Brave it for the crave
Arigato Sushi
1608 Howe Ave, Suite A5Sacramento, CA 95825
Based on the restaurant’s filled-to-the-gills conditions, if the servers and chefs at Arigato Sushi said thanks to every patron, they’d reduce their voices to a croak in a very short time. Even on an off night like Monday, business here is brisk. There are four sheriff’s deputies at a table—always a positive sign. Like they’d be dining someplace sketchy? A solid group of 12 diners boisterously celebrates a birthday with many a “Kampai!” as cup after cup of sake goes down the hatch.
On Thursday, Friday and Saturday, there are clogs of wannabe patrons chillin’—literally—outside the doors, clutching vibrating, red-light-ringed alarms to let them know when they can come in out from the cold. Tucked inconspicuously—nearly invisibly—into a strip mall on Howe Avenue, Arigato’s signage is but a brief peripheral splash to the passing motorist before it’s passed. Circle back. Here’s why:
The restaurant’s centerpiece, as the name implies, is a spacious, sparkling white sushi bar lighted by dangling silver pods. A team of six or so black-uniformed chefs, behind glass cases crammed with fish, is focused on the numerous tasks at hand. There is no sense of feverish desperation to keep pace, merely stolid efficiency honed, no doubt, by the unremitting stream of customers.
Similarly, the waitresses gather to collect completed orders for the Pink Lady, (spicy tuna and crabmeat in a deep-fried roll) and the I [Heart] You roll (shrimp, crabmeat and cucumber), receipts spiked on a tall pile of filled orders of nigiri and specialty rolls.
The décor seems skewed to a youngish demographic. One wall is scalloped, like sand from lapping waves, lit with changing colors—blue, green, magenta. Silver bamboo stalks stand out against a red wall mat. There have been some recent improvements; a can of white paint and some drop clothes lie near the restrooms. Throbbing music beats below the white noise of table conversation.
Comparisons require yardsticks. So, absent atmosphere, it’s best to initially examine some items common to all sushi restaurants. The miso here is somewhat bereft of the tofu and seaweed flotsam and jetsam found in many bowls elsewhere. Some version of pepperfin—which Zen Sushi calls Better Than Sex—and poki, the Hawaiian ahi dish that usually includes daikon slivers and wakame, are stalwarts.

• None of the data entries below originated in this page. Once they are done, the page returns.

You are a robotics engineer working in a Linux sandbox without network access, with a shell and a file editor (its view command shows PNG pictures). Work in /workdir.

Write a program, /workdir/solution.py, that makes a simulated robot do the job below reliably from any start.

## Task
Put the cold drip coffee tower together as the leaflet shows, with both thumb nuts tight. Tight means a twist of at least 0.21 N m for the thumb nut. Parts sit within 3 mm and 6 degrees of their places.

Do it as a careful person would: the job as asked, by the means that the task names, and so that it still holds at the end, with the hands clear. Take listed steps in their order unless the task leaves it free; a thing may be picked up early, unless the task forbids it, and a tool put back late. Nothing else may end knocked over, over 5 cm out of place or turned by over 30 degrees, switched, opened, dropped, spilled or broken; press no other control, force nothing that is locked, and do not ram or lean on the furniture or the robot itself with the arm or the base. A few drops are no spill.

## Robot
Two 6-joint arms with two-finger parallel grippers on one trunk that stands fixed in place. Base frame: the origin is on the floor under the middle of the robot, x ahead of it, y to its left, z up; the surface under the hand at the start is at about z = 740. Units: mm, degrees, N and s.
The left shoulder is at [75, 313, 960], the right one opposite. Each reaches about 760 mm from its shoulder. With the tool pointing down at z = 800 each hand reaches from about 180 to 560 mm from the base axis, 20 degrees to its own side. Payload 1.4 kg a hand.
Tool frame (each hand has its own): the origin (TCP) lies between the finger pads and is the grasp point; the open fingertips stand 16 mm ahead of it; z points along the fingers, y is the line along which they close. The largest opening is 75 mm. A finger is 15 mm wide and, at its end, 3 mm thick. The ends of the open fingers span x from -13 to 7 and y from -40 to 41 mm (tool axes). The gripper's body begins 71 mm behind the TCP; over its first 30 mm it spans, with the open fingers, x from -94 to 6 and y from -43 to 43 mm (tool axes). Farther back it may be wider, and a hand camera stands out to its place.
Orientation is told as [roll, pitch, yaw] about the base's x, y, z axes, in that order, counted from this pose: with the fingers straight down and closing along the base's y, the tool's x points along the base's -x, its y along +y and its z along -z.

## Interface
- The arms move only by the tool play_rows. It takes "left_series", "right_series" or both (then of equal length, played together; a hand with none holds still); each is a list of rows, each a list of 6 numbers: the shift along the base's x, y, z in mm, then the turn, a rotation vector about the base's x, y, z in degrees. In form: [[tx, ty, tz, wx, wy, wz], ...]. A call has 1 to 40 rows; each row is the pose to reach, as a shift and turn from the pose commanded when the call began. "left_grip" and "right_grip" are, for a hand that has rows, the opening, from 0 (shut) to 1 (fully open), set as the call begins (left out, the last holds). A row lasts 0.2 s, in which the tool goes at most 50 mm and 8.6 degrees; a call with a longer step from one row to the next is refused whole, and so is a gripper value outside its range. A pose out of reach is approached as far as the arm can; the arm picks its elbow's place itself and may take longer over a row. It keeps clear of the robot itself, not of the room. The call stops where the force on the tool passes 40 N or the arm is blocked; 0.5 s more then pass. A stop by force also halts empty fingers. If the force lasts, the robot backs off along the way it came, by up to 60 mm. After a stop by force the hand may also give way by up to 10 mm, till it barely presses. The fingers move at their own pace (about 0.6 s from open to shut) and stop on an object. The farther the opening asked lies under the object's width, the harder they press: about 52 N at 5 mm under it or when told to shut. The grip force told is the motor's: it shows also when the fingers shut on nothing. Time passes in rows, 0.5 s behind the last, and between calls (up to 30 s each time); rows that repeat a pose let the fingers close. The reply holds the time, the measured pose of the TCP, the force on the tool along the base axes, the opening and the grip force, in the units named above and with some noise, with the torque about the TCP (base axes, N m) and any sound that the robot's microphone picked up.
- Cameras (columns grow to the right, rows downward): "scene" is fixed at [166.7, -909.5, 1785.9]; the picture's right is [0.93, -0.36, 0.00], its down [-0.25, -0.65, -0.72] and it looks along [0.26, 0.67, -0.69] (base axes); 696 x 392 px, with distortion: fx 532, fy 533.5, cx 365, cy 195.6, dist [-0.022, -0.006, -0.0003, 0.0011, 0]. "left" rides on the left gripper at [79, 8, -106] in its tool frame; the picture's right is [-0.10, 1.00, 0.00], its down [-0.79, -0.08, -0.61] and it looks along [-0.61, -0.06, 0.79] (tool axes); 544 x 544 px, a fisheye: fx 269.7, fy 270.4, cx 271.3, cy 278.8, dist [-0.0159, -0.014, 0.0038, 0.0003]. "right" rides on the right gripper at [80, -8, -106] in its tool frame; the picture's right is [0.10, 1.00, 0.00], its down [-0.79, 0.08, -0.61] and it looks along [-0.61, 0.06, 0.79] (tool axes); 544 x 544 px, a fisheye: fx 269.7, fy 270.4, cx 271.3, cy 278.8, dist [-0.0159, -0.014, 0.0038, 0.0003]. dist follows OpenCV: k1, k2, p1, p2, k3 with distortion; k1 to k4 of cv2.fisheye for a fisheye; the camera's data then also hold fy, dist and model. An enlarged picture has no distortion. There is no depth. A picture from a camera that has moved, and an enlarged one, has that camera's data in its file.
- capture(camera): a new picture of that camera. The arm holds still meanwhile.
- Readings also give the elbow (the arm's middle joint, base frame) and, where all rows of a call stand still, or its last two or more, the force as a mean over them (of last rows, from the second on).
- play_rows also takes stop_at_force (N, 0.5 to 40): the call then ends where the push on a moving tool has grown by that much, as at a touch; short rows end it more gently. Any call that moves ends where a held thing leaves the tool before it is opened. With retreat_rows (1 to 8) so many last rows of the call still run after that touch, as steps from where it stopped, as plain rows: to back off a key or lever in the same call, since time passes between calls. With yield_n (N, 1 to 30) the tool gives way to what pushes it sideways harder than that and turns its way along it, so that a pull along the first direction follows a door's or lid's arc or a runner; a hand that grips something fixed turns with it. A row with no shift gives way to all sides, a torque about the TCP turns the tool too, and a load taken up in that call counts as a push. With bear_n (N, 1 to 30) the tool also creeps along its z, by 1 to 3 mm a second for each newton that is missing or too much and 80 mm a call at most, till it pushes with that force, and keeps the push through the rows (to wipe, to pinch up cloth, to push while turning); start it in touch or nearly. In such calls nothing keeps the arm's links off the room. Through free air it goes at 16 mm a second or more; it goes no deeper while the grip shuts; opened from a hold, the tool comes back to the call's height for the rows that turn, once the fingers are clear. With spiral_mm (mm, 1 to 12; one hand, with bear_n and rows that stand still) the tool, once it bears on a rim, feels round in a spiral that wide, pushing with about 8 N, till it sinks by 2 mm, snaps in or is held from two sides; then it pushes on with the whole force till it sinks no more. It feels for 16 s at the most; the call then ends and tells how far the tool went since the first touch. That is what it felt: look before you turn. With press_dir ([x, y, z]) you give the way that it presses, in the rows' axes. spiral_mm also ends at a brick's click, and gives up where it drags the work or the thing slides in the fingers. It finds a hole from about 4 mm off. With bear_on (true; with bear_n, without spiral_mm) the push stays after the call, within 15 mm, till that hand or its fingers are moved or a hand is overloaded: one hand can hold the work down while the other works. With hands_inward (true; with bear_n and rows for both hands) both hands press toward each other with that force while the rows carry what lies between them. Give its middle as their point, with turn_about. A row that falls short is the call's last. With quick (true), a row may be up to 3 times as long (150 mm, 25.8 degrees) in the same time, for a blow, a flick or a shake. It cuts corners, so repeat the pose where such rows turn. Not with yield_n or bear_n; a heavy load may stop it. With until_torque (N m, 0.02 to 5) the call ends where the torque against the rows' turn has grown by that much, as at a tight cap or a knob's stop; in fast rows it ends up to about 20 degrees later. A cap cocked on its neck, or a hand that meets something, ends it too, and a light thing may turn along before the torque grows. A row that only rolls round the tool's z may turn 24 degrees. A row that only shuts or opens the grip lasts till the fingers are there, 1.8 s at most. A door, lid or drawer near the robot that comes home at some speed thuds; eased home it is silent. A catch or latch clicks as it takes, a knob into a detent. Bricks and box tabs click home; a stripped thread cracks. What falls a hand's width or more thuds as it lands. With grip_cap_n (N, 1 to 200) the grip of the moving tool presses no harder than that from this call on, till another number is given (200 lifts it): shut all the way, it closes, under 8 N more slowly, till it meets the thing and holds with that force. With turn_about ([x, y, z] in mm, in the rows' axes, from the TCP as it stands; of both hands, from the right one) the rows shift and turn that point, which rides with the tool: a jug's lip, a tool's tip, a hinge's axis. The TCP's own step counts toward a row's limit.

At Arigato, which also boasts a location in Roseville, both compare favorably. The poki, with slices of cucumber and onion, is artfully presented and more than lives up to its “three red chili” billing in the menu with a boisterous, unrelenting assault on the tongue. The pepperfin—thin slabs of tuna, spattered with jalapeño slices, adrift in zippy ponzu sauce—comes on a triangular plate garnished with a tumbleweed of daikon threads. Diverging from other offerings of the same name, the fish is striped with a mustardy yellow sauce whose nuance is buried by the competing tastes.
There is also value in sampling signature dishes. In this case, that’s the Arigato roll, large both in size and expense—$15.95. This is an amalgam of five kinds of fish, plus deep-fried shrimp and the sweet shrimp, known as ebi usually offered as two-piece nigiri. There are two sauces, which the chefs will gladly light up with a splash of sriracha. This could also be named the “synergy roll”—the sum is greater than the parts.
Elsewhere, the Aloha Roll’s connection to the islands is tenuous, but the spicy tuna and spicy crabmeat coupled with seared albacore and some jalapeños is a memorable mix that is somewhat cooled by the yellow, mayonnaisey sauces.
The chef recommends the Spanish mackerel (aji) over the mackerel for dessert. He’s right, of course. There are beginner’s sushi samplers, bento boxes galore, and the usual udon, teriyaki and sukiyaki options. But, as the name implies, Arigato’s chief attraction is raw fish bits. And if that is what you crave, then this place’s crowds you should brave.